La escena es conocida por todos.
—Mozo, el café está tibio/ caliente/ frío o sino suave/ fuerte etc. … ¿me lo puede calentar, enfriar, agregarle leche o café?
Los mozos y las mozas son gente complicada desde siempre y suelen acceder con amabilidad, pero no sin reproche. Incluso se daban situaciones que hoy serían impensables:
—Usted lo pidió livianito.
—Sí, perdón, me arrepentí.
Eso no generaba un tribunal de escarnio: el mozo mentía “no hay problema” y se hacía cargo de la falta de claridad electiva del cliente.
Hoy estamos enterándonos de que nunca supimos tomar café. Por más Buen Gusto, Cosechera, Il Sorpasso o el ABC, aunque uno haya viajado a Mar del Plata no por las playas heladas ni el carperío de guatas peludas y vistas inenarrables, sino por el café de la Fonte D’Oro, del Doria o de la Boston, todo resultó estar mal.
En las cafeterías top de Tucumán nos atiende un mozo que normalmente no supera los doce años y, si uno llega a pedir alguna corrección, lo miran como lo que es: un bruto de billar que durante seis décadas tomó agua de paraguas y no conoce el café.
—¿Calentarlo? —dice, escandalizado—. Pierde las isoflavonas y la aromática fundamental de la variedad Pis de Mono. Ni hablar de lo que se puede pedir con la infusión, son cartas de dos tomos. El tostado de Il Sorpasso era no solo una delicia sino una bella simplificación mental. En fin.

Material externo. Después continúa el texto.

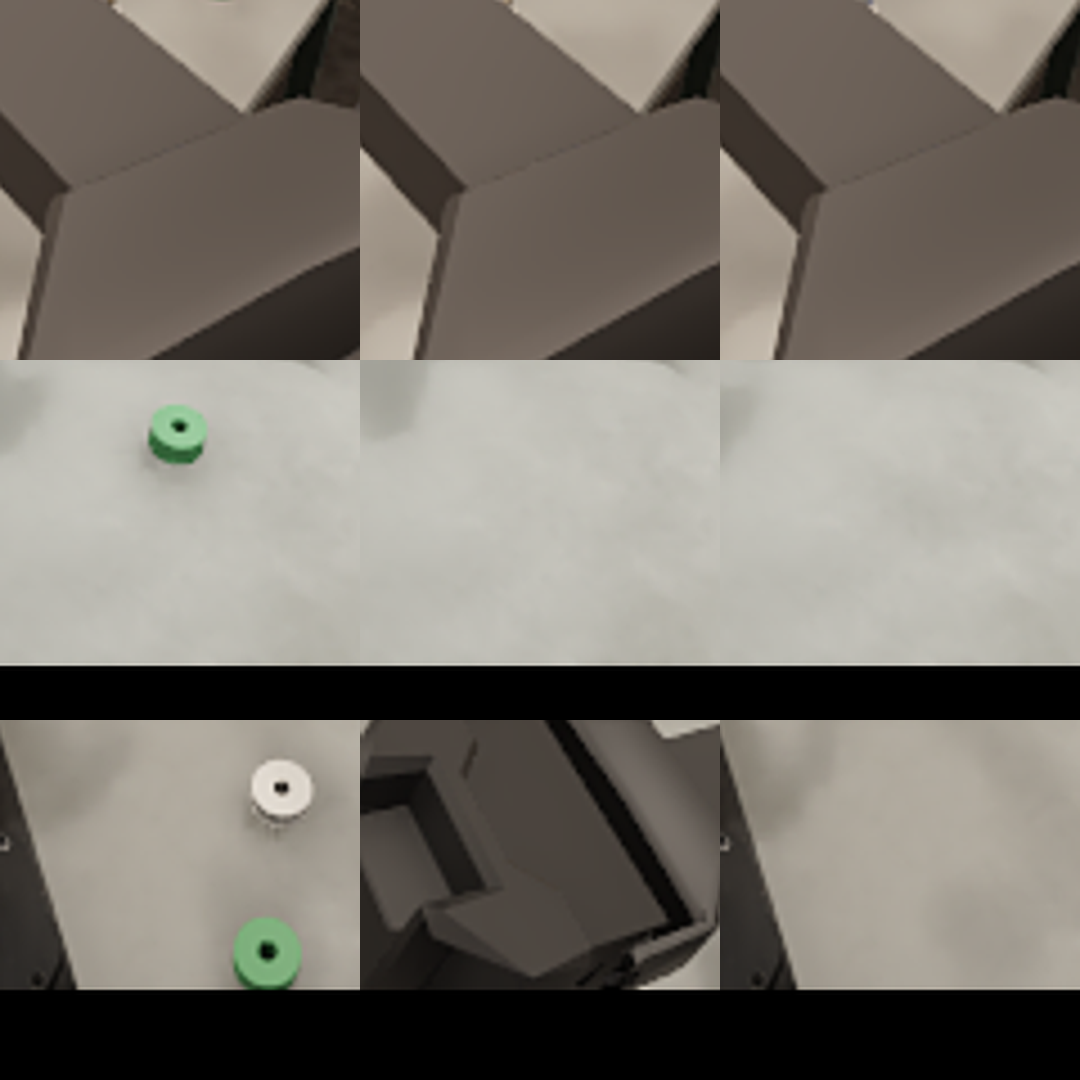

Otro tema son los recipientes. Antes las tazas eran todas parecidas: pesadas, blancas, sin logos. El café era un líquido oscuro que se servía caliente y se enfriaba mientras se hablaba. Había una especie de consenso térmico, una forma tácita de ciudadanía. Hoy, en estos lugares pioneros, se trata de cuencos que, si el local se define “fusión”, pueden ser vasijas de humita. No hay dos iguales: dentro del mismo café hay colores, grosores, volúmenes distintos. No se puede generar un mínimo consenso acerca de lo que antes se podía llamar un pocillo o una jarrita. Ahora tenemos tres cuartos, cuatro quintos, cinco sextos, siete medios. Volvimos, en materia de café, a antes del Simela, y probablemente terminemos hablando en brazadas del Rey Luis.
Pero lo más grave es el idioma. No hay diccionario común. El “capuchino” de la esquina es una mala palabra en la diagonal y se castiga con brea y plumas. ¡Los nombres! Ristretto, lungo, macchiato, latte, cappuccino, affogato, espresso.
Digamos que uno va con su pareja y se encuentra con esta carta escrita por el mismísimo Mario Puzo. Claro, uno no quiere quedar como el ignorante que es y le manda una combinación que le suena refinada:
—Ehm… nos trae, por favor, un caffè triplo ristretto corretto al limoncello.
El mozo empieza a llorar y le pregunta si sabe lo que está haciendo. Le narra entonces historias ominosas sobre la poca gente que hizo ese pedido a lo largo de la historia. Ahí nomás usted debe retractarse y pedir, con humildad, una sugerencia para tomar lo mejor del café.
—Bueno, sale mucho el caffè macchiato al latte caldo, in tazzina.
—¡Traiga nomás entonces!
Usted queda satisfecho y orientado, hasta que escucha que el mozo llega a la barra y dice con naturalidad:
—¡Dos cortados en jarrita!.
En el Club Social de Aguilares siempre me impresionó que la gente iba y volvía varias veces al día. Deben tomarse seis cafés por día y las opciones son más menos leche, jarrita o pocillo. Hace no mucho aceptaron el edulcorante. No puede ser saludable. Pero saben que es una forma de encuentro. Si esta tendencia de los café de baristas que describimos predomina, puede terminar siendo más que una charla. un idioma sin traducción. Antes se discutía sobre política, amores o derrotas mientras el café se enfriaba. Ahora se discute sobre el café mismo. El café dejó de ser una experiencia compartida y pasó a ser un argumento. Es que cuando se le da muchas vueltas, se enfría todo.